Die Hefte bildeten für die erwähnten Auteurs so etwas wie einen stepping stone, über den sie zu neuen Ufern gelangen konnten. Aus jetziger Perspektive mag es wohl kaum etwas Romantischeres geben als die Vorstellung Kette rauchender Intellektueller, die ein gedrucktes Magazin vollschreiben mit ihren eloquenten Überlegungen zum Filmemachen und -schauen. Für sie war es damals die einzig erträgliche Realität. Schreibmaschinen klapperten nun mit Filmprojektoren um die Wette, und die Erfindung tragbarer Tonbandgeräte ermöglichte den Franzosen außerdem die Aufzeichnung langer Interviews mit Kolleg*innen aus den USA und Italien.

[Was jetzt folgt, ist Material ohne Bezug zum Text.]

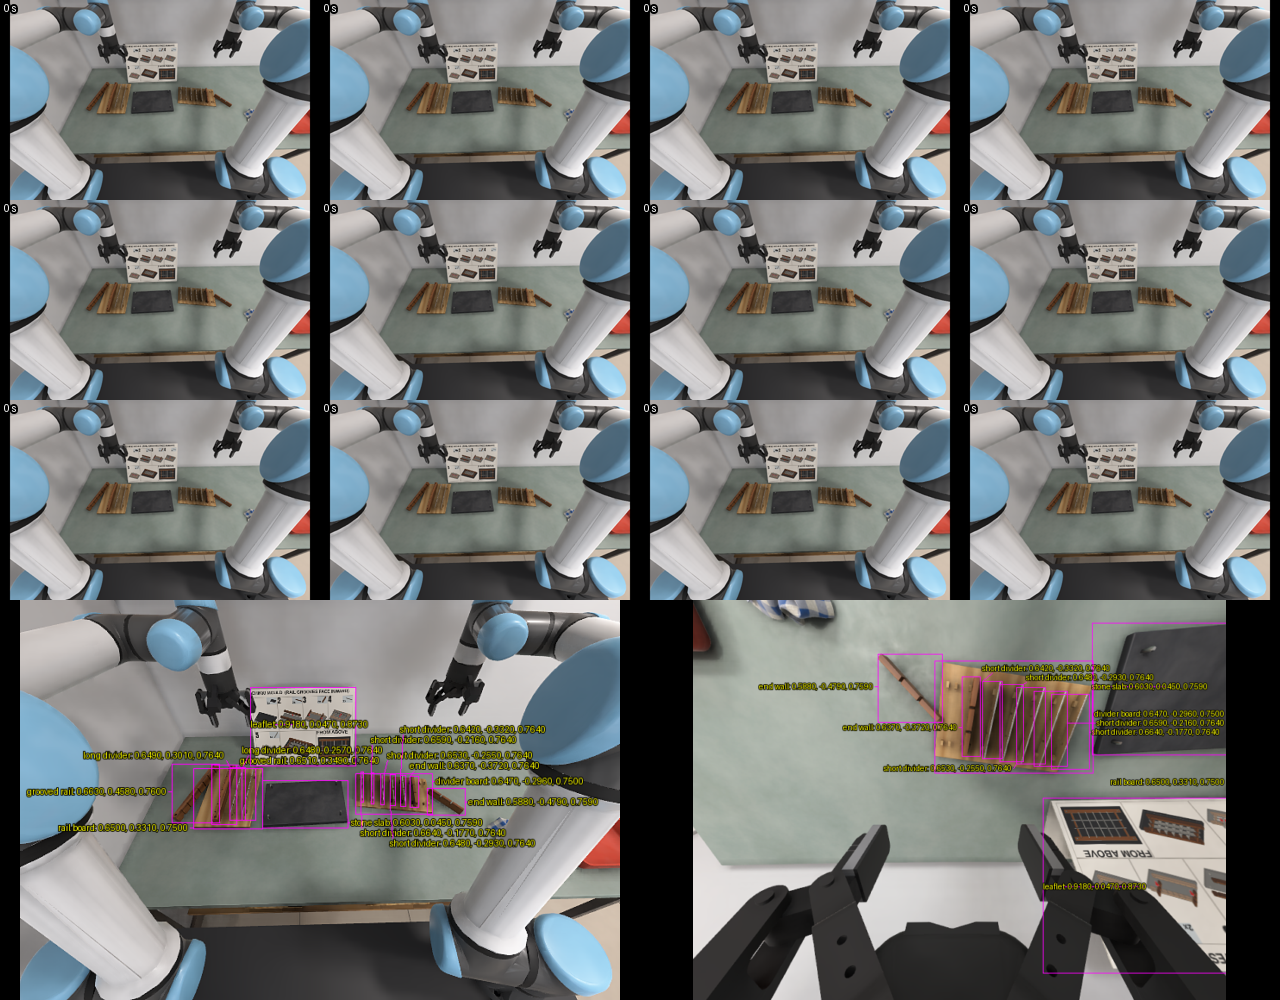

Es sind historisch wertvolle Gespräche, deren Prinzip der neugierigen Erforschung und zugleich respektvollen Betrachtung fremder Werke Francois Truffaut 1966 mit seinem Buch "Mr Hitchcock, wie haben Sie das gemacht" zur Vollendung brachte.

Die Spuren der Konjunkturen

Nun ja, Vollendung ist flüchtig– wer wüsste das besser als Filmemacher*innen, die eine Geschichte mit "Fin" beschließen und längst den Anfang der nächsten im Kopf haben. Nicht ohne uns im Abspann ausführlich vor Augen zu führen, welch kollektive Anstrengung zur Realisation jeweils vonnöten ist. Müßig also, heute einzelne Autor*innen oder nur die glorreiche Geschichte der Hefte in den 1950er und 60er Jahren hervorzuheben – auch wenn Emily Bickertons "Eine kurze Geschichte der Cahiers du cinéma" diesbezüglich zu empfehlen bleibt. Natürlich sind die Cahiers du Cinéma als Gesamtkunstwerk weder von inhaltlichem Relevanzverlust verschont noch von ökonomischen Ziehkräften des Marktes unberührt geblieben. Was lange währt, zeigt halt viele Facetten. Besonders spektakulär geriet die Übernahme im letzten Jahr durch ein Investorenkonsortium und der Rücktritt der gesamten Redaktion um den langjährigen Chefredakteur Stéphane Delorme. Drama gehört wohl einfach zur Kunst dazu – auch für die Avantgarde. Das macht die Lektüre nicht unbedingt weniger spannend.